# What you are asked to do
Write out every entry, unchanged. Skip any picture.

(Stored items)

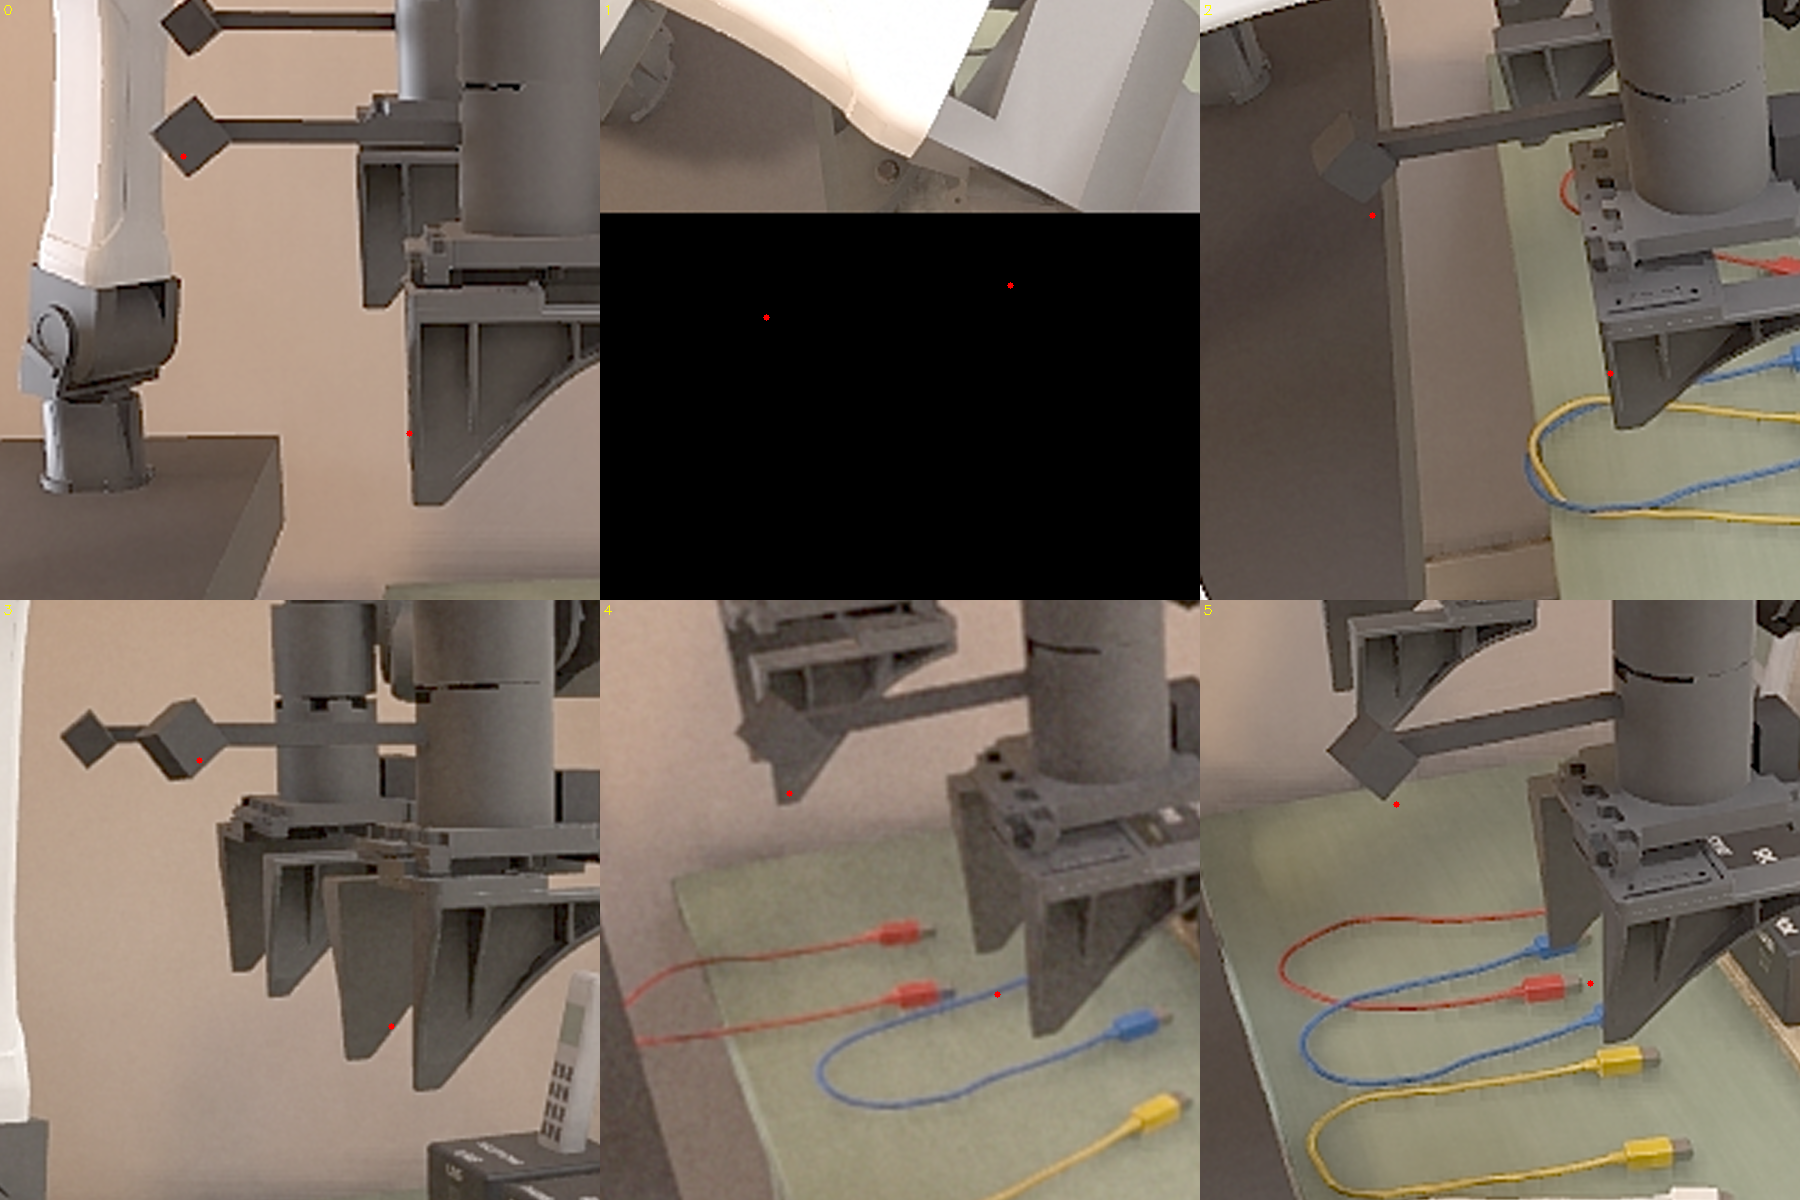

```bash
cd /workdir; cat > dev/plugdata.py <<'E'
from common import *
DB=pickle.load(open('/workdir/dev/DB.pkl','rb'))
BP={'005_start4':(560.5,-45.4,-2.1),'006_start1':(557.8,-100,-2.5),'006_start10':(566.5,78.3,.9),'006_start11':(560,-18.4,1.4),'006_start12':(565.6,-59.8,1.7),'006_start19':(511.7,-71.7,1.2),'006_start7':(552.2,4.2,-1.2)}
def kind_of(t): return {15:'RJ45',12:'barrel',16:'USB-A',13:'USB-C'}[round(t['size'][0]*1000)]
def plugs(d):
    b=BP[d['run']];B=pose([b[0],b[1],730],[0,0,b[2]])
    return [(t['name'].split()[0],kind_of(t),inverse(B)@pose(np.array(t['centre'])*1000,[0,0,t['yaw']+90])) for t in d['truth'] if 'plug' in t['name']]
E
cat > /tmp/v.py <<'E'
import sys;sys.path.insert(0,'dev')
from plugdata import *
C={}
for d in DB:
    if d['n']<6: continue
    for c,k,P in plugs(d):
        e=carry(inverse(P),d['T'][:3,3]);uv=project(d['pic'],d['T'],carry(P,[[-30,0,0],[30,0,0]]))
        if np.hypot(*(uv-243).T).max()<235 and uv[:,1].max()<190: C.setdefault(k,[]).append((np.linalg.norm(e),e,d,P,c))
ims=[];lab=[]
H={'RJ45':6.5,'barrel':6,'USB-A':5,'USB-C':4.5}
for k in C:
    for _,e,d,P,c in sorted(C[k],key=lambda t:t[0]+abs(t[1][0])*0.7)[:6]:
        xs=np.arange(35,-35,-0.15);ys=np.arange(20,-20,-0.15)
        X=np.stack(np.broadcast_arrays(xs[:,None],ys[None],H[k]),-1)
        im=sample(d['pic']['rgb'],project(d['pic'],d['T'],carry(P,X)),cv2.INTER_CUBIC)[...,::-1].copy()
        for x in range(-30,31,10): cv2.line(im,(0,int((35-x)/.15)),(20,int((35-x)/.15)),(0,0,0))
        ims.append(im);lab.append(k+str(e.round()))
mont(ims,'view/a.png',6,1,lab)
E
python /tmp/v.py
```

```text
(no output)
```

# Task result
```bash
cd /workdir; cat > dev/plugdata.py <<'E'
from common import *
DB=pickle.load(open('/workdir/dev/DB.pkl','rb'))
BP={'005_start4':(560.5,-45.4,-2.1),'006_start1':(557.8,-100,-2.5),'006_start10':(566.5,78.3,.9),'006_start11':(560,-18.4,1.4),'006_start12':(565.6,-59.8,1.7),'006_start19':(511.7,-71.7,1.2),'006_start7':(552.2,4.2,-1.2)}
def kind_of(t): return {15:'RJ45',12:'barrel',16:'USB-A',13:'USB-C'}[round(t['size'][0]*1000)]
def plugs(d):
    b=BP[d['run']];B=pose([b[0],b[1],730],[0,0,b[2]])
    return [(t['name'].split()[0],kind_of(t),inverse(B)@pose(np.array(t['centre'])*1000,[0,0,t['yaw']+90])) for t in d['truth'] if 'plug' in t['name']]
E
cat > /tmp/v.py <<'E'
import sys;sys.path.insert(0,'dev')
from plugdata import *
C={}
for d in DB:
    if d['n']<6: continue
    for c,k,P in plugs(d):
        e=carry(inverse(P),d['T'][:3,3]);uv=project(d['pic'],d['T'],carry(P,[[-30,0,0],[30,0,0]]))
        if np.hypot(*(uv-243).T).max()<235 and uv[:,1].max()<190: C.setdefault(k,[]).append((np.linalg.norm(e),e,d,P,c))
ims=[];lab=[]
H={'RJ45':6.5,'barrel':6,'USB-A':5,'USB-C':4.5}
for k in C:
    for _,e,d,P,c in sorted(C[k],key=lambda t:t[0]+abs(t[1][0])*0.7)[:6]:
        xs=np.arange(35,-35,-0.15);ys=np.arange(20,-20,-0.15)
        X=np.stack(np.broadcast_arrays(xs[:,None],ys[None],H[k]),-1)
        im=sample(d['pic']['rgb'],project(d['pic'],d['T'],carry(P,X)),cv2.INTER_CUBIC)[...,::-1].copy()
        for x in range(-30,31,10): cv2.line(im,(0,int((35-x)/.15)),(20,int((35-x)/.15)),(0,0,0))
        ims.append(im);lab.append(k+str(e.round()))
mont(ims,'view/a.png',6,1,lab)
E
python /tmp/v.py
```

```text
(no output)
```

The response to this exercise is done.